O processo de aquisição de linguagem, na perspectiva funcionalista, se dá pelo desenvolvimento de necessidades e habilidades comunicativas da criança em situações reais de interação com a sua língua. Assim é que a competência linguística não constitui um conhecimento estanque, ou seja, não é separado de todo o complexo cognitivo que permite a aprendizagem pela criança de outras habilidades necessárias à sua vida social.

 

  3. Conclusão

 

Coube-nos patentear, nesta exposição, a importância de se compreender duas correntes teóricas, que, tradicionalmente, são avaliadas de uma perspectiva antagônica, tendo em conta a articulação de seus conceitos com o domínio teórico em que surgiram e se desenvolveram. Ademais, parece-nos conveniente considerar o contexto histórico em que tais modelos apareceram, o que implica também a consideração das motivações que os engendraram. 

Destarte, o gerativismo surge como reação a um modelo teórico de base behaviorista, predominante na primeira metade do século XX, que procurava estudar a linguagem na base de um processo comportamental do tipo estímulo-resposta, ou seja, a criança, num dado ambiente, adquiriria sua língua materna por mera repetição (ou reprodução) dos dados linguísticos a que estivesse exposta. O conceito de competência linguística tem o mérito de apontar a importância da criatividade humana, mormente no que toca à aquisição da linguagem. Chomsky observou que o modelo behaviorista não dava conta do fato de a criança produzir um número, teoricamente, ilimitado de enunciados que nunca teria ocorrido antes em sua experiência linguística, donde se segue que, para ele, a aquisição da linguagem independe de estímulo.

O funcionalismo, a seu turno, também surgirá por uma necessidade de dar conta de certas dificuldades encontradas pelo modelo gerativo. Assim é que muitas questões de que se ocupavam os gerativistas não poderiam ser explicadas satisfatoriamente sem a consideração do uso e do contexto. A crítica basilar dispensada pelos funcionalistas aos gerativistas repousa na tendência destes de fazer completa abstração do uso da língua, operando suas análises em frases apartadas de um contexto real de comunicação, de sorte que, não raro, tais frases eram forjadas pelo próprio analista.
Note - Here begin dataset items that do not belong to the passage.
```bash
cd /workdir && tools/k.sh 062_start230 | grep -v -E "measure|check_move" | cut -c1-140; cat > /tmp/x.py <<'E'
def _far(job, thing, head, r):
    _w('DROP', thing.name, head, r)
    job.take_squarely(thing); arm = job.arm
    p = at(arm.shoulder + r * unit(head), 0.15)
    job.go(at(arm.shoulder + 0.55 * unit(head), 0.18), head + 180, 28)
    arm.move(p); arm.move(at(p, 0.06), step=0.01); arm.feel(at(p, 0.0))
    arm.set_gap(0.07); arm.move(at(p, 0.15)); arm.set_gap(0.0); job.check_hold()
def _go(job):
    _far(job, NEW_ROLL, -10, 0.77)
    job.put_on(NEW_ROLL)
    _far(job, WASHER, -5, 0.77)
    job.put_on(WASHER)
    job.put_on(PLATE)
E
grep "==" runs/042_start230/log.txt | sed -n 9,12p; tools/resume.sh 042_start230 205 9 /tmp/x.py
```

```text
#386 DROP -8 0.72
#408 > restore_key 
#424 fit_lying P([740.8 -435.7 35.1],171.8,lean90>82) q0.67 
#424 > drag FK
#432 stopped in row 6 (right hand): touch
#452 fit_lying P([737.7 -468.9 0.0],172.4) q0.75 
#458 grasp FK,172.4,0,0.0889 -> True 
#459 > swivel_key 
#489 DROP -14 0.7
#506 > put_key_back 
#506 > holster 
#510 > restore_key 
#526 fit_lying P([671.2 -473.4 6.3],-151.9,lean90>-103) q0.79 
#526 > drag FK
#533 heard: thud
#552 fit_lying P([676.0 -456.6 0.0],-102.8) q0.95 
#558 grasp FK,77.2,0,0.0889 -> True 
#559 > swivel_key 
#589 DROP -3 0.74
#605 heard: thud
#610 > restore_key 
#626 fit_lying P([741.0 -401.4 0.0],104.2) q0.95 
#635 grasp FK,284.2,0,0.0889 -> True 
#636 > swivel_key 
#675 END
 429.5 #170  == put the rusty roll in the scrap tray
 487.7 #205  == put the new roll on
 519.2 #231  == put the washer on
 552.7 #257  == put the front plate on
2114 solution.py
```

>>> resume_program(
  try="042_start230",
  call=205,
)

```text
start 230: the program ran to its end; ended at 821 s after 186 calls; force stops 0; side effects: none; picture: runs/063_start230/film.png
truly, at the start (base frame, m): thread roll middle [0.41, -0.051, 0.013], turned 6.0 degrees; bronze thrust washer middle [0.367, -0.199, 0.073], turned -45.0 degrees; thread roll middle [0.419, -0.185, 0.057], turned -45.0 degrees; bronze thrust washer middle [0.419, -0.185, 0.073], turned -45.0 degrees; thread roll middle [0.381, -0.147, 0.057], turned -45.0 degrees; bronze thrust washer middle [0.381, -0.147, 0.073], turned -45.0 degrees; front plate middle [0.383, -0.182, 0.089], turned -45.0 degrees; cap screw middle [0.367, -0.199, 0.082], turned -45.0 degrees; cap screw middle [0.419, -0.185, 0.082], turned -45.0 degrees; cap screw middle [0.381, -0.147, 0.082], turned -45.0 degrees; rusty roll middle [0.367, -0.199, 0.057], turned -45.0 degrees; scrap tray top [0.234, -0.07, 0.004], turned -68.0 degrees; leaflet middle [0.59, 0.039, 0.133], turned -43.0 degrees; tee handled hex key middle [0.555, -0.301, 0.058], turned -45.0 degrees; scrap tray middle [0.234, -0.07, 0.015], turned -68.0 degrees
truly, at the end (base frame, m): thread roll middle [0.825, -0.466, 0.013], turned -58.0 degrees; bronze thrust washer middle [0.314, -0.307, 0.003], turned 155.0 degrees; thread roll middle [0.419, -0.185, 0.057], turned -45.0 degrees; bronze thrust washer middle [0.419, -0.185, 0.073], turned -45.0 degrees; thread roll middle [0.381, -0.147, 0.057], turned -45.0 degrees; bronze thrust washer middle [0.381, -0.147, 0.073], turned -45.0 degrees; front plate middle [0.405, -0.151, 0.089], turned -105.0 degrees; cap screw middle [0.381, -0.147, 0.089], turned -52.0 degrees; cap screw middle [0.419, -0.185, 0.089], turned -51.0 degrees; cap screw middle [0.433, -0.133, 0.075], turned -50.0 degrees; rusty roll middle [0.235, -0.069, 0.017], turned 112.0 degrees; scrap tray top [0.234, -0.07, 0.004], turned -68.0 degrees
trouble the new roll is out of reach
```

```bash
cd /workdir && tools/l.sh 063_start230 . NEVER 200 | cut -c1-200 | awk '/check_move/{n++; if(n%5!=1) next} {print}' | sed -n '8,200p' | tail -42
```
É neste deslocamento de enfoque – da ênfase sobre a forma para a ênfase sobre a função (uso) – que devemos situar a compreensão do conceito de competência, nas duas abordagens em tela. Cremos, assim, que esse conceito, surgido no interior da abordagem gerativa, tem uma inegável importância para o desenvolvimento posterior da Linguística. Disso não se segue que ele será entendido do mesmo modo em outros modelos teóricos, que adotem, por exemplo, uma visão sociointeracional.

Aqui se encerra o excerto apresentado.